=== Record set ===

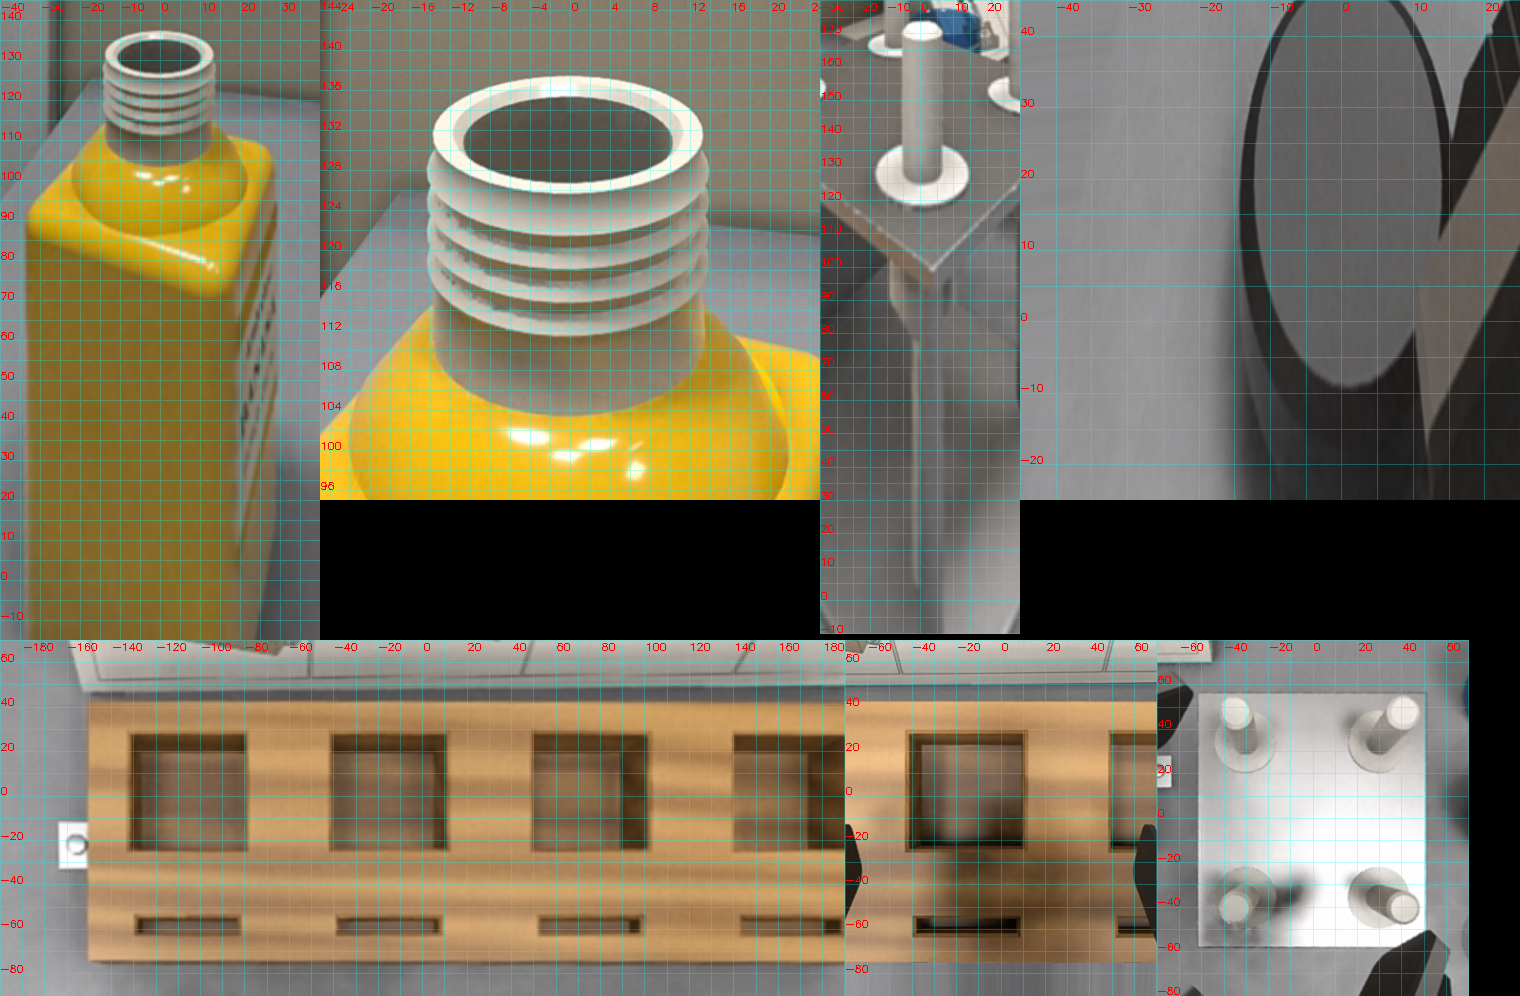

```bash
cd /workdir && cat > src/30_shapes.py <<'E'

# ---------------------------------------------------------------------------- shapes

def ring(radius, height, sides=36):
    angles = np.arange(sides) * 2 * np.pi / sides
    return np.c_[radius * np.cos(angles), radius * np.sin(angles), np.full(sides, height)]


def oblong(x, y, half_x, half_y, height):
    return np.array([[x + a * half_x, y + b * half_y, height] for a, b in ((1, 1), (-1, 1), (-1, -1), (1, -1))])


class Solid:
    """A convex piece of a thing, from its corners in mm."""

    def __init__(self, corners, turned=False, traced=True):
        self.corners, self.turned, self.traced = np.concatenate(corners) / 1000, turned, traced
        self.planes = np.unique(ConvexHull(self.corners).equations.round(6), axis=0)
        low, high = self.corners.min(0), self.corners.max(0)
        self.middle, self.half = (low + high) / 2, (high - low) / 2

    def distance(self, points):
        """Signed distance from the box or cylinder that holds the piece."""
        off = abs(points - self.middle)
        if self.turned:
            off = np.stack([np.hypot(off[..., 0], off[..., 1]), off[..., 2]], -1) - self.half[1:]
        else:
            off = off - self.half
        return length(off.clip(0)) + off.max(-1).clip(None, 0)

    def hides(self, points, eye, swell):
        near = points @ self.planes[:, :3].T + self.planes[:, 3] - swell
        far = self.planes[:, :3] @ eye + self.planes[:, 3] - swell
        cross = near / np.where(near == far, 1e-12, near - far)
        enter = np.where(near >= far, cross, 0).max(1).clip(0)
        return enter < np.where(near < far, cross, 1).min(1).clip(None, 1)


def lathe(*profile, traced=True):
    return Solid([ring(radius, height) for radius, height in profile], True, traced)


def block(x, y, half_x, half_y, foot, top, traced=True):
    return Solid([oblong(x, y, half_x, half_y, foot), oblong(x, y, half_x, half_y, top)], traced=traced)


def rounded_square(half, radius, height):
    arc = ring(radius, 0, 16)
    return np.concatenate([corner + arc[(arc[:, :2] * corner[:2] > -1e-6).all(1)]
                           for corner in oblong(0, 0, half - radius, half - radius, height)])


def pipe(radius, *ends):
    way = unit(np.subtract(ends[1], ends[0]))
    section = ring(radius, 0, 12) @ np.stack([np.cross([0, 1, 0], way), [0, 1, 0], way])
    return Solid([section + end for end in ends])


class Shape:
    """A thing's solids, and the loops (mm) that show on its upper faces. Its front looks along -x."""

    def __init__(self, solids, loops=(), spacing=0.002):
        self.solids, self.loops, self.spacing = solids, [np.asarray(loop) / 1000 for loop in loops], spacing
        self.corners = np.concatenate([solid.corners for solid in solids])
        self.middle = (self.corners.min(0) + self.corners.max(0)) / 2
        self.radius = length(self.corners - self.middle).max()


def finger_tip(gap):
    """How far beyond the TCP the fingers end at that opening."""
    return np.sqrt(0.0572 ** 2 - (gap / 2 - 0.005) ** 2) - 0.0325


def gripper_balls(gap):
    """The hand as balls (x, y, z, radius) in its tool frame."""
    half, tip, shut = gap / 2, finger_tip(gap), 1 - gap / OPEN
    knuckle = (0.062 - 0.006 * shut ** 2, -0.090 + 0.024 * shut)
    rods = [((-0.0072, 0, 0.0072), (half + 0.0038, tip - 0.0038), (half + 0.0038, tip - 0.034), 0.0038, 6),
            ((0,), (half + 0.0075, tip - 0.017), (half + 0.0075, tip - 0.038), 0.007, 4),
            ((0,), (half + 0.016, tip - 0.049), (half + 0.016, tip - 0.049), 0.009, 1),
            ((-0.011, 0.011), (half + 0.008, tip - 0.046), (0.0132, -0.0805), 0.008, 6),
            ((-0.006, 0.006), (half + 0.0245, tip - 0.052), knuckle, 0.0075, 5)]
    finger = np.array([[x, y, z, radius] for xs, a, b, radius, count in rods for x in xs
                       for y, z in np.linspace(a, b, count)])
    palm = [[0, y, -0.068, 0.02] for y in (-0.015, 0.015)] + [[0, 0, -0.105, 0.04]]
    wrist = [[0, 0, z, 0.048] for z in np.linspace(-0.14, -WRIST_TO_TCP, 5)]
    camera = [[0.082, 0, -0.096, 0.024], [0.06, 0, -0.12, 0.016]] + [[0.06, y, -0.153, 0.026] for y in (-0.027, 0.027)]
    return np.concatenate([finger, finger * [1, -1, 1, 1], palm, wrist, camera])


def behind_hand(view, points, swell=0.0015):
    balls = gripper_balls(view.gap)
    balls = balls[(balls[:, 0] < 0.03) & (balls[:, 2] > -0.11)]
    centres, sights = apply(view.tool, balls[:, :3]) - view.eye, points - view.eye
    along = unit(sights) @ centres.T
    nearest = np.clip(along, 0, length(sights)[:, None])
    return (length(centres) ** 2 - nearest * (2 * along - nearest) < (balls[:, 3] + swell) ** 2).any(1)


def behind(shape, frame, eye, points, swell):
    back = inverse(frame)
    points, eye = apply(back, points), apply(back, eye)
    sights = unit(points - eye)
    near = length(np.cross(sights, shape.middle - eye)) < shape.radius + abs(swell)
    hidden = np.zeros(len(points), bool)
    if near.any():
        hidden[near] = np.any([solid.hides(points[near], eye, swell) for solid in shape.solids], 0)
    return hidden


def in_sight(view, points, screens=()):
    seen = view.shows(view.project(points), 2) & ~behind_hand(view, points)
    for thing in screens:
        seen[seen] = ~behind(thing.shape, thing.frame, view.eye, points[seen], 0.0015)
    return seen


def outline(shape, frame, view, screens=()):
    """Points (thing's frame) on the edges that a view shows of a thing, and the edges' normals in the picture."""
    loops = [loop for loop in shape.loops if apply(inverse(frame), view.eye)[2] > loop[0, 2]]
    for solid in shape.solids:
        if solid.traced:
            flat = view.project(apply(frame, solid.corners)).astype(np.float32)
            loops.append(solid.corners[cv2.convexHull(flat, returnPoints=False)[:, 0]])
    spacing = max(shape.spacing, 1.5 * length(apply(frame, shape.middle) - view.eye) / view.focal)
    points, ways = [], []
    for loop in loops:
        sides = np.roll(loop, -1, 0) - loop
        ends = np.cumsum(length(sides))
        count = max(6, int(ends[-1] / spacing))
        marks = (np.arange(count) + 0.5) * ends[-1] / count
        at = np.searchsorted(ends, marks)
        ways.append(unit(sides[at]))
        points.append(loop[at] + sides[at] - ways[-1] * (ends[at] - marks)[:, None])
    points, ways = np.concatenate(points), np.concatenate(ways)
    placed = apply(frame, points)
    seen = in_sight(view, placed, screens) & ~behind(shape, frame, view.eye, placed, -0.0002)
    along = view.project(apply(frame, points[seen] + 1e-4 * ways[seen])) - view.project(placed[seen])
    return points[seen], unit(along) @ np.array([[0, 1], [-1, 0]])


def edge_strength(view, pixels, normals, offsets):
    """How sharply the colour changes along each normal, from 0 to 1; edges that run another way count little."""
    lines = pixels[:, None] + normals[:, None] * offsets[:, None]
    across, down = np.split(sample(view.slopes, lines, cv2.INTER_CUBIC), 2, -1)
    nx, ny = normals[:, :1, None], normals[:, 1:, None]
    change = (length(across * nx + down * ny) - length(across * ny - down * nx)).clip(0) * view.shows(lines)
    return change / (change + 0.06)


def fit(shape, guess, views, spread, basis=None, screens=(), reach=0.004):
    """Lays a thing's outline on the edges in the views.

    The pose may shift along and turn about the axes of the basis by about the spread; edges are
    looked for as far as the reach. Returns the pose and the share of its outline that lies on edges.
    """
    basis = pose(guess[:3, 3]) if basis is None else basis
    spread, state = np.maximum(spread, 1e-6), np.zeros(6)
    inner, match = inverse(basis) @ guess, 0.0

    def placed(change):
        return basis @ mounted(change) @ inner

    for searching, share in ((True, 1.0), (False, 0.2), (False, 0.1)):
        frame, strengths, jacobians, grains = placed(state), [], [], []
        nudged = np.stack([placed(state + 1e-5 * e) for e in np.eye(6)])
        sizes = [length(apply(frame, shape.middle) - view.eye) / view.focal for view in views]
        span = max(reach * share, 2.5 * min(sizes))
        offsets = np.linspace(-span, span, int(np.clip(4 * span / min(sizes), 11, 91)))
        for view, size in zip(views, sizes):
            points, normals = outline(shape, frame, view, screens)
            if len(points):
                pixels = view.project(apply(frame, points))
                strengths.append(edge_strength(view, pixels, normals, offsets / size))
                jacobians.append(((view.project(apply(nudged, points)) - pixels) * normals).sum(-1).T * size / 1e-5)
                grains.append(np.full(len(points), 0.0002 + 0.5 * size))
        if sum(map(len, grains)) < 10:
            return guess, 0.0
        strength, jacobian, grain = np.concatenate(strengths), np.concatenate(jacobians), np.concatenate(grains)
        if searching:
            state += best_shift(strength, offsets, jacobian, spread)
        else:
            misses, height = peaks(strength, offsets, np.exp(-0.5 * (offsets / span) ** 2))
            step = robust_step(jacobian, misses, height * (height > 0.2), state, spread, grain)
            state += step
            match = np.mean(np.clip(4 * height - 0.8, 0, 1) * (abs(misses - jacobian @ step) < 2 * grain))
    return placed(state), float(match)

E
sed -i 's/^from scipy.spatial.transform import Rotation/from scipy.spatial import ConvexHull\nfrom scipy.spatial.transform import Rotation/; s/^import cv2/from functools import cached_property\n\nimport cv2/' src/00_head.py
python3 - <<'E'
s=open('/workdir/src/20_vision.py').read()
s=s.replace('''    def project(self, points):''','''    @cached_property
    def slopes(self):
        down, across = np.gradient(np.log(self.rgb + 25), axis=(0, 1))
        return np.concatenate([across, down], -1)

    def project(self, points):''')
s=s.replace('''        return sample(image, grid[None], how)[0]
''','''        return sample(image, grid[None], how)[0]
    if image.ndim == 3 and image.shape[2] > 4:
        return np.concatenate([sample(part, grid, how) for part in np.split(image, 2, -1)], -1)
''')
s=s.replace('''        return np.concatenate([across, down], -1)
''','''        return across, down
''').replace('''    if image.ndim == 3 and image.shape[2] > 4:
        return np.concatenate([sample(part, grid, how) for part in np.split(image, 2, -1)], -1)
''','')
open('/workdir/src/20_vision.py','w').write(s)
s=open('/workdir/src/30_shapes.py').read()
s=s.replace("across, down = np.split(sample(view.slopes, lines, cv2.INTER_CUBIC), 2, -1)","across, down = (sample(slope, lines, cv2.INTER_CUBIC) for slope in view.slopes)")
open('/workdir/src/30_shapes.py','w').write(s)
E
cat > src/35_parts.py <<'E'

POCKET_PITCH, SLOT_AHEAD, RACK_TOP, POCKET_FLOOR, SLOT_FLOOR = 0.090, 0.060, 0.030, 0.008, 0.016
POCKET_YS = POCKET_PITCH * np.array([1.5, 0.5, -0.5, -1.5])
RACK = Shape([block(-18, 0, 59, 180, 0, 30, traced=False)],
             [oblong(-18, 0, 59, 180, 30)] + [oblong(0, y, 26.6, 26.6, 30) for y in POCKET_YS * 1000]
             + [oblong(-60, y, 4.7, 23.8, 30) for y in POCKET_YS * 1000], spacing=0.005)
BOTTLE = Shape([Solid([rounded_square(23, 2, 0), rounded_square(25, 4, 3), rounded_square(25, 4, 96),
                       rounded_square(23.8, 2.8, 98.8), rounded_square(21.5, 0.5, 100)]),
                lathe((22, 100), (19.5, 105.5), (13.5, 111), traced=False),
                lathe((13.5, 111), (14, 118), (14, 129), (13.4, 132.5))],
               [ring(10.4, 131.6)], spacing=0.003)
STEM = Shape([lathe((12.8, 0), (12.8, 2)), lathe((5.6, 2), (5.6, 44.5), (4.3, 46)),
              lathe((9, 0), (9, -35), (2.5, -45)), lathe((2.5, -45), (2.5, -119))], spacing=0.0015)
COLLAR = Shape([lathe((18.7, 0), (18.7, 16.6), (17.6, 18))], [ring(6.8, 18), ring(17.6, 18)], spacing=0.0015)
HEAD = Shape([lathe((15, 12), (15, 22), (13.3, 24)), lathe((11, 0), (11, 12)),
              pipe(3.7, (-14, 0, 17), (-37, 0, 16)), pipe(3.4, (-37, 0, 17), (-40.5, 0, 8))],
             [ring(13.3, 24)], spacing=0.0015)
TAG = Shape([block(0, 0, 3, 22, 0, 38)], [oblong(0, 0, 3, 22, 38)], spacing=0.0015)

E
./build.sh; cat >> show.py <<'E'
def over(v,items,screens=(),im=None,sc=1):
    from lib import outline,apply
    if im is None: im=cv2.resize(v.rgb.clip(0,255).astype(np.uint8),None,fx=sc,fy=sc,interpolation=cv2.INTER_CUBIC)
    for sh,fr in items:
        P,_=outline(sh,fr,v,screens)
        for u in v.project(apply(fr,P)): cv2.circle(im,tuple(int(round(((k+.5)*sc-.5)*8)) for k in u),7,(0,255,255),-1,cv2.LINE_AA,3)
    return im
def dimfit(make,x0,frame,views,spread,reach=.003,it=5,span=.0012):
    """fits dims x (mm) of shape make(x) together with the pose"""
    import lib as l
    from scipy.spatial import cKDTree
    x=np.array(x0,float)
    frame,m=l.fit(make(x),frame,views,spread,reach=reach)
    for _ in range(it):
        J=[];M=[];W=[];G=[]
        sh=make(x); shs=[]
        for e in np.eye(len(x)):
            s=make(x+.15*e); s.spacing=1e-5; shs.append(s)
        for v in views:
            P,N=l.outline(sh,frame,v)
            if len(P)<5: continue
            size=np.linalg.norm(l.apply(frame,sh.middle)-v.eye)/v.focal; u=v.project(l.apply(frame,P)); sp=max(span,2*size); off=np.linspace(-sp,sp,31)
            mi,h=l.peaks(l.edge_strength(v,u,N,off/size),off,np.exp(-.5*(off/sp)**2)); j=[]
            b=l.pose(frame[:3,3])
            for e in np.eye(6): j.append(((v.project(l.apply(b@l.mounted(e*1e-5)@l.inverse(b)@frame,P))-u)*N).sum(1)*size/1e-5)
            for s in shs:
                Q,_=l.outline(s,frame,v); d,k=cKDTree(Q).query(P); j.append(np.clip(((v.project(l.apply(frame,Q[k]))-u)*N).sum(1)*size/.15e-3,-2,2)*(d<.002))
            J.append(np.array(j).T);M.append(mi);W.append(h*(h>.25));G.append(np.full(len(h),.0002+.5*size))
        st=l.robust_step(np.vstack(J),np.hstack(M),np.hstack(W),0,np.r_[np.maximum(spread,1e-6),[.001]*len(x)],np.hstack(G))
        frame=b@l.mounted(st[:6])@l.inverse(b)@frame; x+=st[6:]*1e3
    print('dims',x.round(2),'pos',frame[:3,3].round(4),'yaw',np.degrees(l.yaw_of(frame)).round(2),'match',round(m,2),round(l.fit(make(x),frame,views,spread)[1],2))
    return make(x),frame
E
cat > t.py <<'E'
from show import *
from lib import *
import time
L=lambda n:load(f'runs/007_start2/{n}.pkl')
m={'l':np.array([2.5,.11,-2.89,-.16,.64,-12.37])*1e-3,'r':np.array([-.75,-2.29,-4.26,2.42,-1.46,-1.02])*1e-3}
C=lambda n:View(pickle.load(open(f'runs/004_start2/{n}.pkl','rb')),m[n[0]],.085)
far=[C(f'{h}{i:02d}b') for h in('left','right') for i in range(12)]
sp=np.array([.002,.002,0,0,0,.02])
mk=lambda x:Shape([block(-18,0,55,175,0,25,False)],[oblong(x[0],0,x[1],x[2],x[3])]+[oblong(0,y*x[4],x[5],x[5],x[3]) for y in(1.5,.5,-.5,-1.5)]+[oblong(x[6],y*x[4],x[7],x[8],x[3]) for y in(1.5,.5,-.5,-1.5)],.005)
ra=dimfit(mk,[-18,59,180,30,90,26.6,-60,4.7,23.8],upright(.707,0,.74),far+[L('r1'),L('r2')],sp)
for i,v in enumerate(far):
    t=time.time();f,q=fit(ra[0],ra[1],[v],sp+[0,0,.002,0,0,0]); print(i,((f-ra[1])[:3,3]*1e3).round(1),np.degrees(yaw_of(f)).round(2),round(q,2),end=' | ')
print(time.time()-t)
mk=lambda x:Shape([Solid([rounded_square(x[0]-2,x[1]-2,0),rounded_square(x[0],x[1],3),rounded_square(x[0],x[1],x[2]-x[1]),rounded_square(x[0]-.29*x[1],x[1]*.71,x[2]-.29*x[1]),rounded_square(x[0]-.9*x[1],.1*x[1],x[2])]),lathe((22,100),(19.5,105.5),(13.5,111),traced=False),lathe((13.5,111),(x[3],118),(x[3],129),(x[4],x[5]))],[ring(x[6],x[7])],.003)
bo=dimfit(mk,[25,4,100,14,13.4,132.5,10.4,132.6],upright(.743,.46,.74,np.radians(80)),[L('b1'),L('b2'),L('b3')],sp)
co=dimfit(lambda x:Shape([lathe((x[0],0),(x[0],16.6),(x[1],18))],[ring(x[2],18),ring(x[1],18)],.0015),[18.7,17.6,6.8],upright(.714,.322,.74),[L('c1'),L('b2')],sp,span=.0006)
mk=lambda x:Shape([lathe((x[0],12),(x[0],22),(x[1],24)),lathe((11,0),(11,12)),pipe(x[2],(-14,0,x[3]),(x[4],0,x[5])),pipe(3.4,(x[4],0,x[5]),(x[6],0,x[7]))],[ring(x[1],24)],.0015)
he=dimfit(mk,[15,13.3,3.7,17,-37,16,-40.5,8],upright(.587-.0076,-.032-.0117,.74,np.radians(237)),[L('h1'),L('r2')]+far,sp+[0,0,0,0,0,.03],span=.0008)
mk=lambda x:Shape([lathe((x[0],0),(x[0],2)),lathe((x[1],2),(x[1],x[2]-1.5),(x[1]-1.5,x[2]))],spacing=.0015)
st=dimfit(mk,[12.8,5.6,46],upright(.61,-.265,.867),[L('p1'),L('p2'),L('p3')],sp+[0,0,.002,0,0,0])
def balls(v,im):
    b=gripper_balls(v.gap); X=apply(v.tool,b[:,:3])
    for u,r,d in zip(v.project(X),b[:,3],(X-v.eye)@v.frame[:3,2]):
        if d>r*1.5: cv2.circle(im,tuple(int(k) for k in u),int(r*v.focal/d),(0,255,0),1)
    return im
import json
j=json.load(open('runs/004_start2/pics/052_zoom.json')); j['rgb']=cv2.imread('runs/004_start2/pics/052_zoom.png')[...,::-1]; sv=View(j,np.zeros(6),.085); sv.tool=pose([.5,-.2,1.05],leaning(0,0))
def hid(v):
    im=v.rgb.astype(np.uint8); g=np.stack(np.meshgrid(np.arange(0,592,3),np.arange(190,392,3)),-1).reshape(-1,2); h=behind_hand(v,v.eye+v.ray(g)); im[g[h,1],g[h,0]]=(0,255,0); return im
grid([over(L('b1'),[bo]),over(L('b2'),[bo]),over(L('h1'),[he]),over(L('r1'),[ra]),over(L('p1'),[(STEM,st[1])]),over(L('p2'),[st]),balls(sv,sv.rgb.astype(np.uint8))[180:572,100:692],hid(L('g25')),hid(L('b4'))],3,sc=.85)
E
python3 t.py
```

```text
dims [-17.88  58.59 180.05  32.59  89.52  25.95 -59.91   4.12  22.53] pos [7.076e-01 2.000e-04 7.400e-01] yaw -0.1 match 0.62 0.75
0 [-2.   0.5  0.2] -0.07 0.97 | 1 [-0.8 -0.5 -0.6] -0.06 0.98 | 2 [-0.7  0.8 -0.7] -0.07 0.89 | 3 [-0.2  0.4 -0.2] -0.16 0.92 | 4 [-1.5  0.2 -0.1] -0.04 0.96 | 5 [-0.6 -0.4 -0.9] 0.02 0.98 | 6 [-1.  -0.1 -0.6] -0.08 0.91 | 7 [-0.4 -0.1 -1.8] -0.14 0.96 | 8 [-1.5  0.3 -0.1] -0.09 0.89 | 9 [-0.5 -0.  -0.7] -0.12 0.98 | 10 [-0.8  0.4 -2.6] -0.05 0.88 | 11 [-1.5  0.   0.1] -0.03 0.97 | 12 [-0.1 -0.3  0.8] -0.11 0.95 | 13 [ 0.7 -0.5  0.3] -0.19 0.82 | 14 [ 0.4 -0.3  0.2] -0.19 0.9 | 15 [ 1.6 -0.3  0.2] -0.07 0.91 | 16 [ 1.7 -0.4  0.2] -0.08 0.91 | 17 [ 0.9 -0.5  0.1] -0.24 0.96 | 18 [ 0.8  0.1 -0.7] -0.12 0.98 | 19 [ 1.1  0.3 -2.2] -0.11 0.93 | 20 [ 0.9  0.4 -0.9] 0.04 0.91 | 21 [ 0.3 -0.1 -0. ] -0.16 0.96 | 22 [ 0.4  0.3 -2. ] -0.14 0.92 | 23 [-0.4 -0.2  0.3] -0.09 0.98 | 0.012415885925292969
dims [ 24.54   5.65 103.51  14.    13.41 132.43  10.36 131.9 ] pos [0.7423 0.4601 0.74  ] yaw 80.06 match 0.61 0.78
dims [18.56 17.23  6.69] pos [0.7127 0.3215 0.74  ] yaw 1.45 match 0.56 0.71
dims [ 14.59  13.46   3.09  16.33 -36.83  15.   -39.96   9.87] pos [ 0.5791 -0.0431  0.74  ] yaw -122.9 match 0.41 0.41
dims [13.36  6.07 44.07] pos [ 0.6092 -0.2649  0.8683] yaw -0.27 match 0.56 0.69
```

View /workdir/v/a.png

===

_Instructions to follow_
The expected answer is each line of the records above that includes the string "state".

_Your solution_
    spread, state = np.maximum(spread, 1e-6), np.zeros(6)
        frame, strengths, jacobians, grains = placed(state), [], [], []
        nudged = np.stack([placed(state + 1e-5 * e) for e in np.eye(6)])
            state += best_shift(strength, offsets, jacobian, spread)
            step = robust_step(jacobian, misses, height * (height > 0.2), state, spread, grain)
            state += step
    return placed(state), float(match)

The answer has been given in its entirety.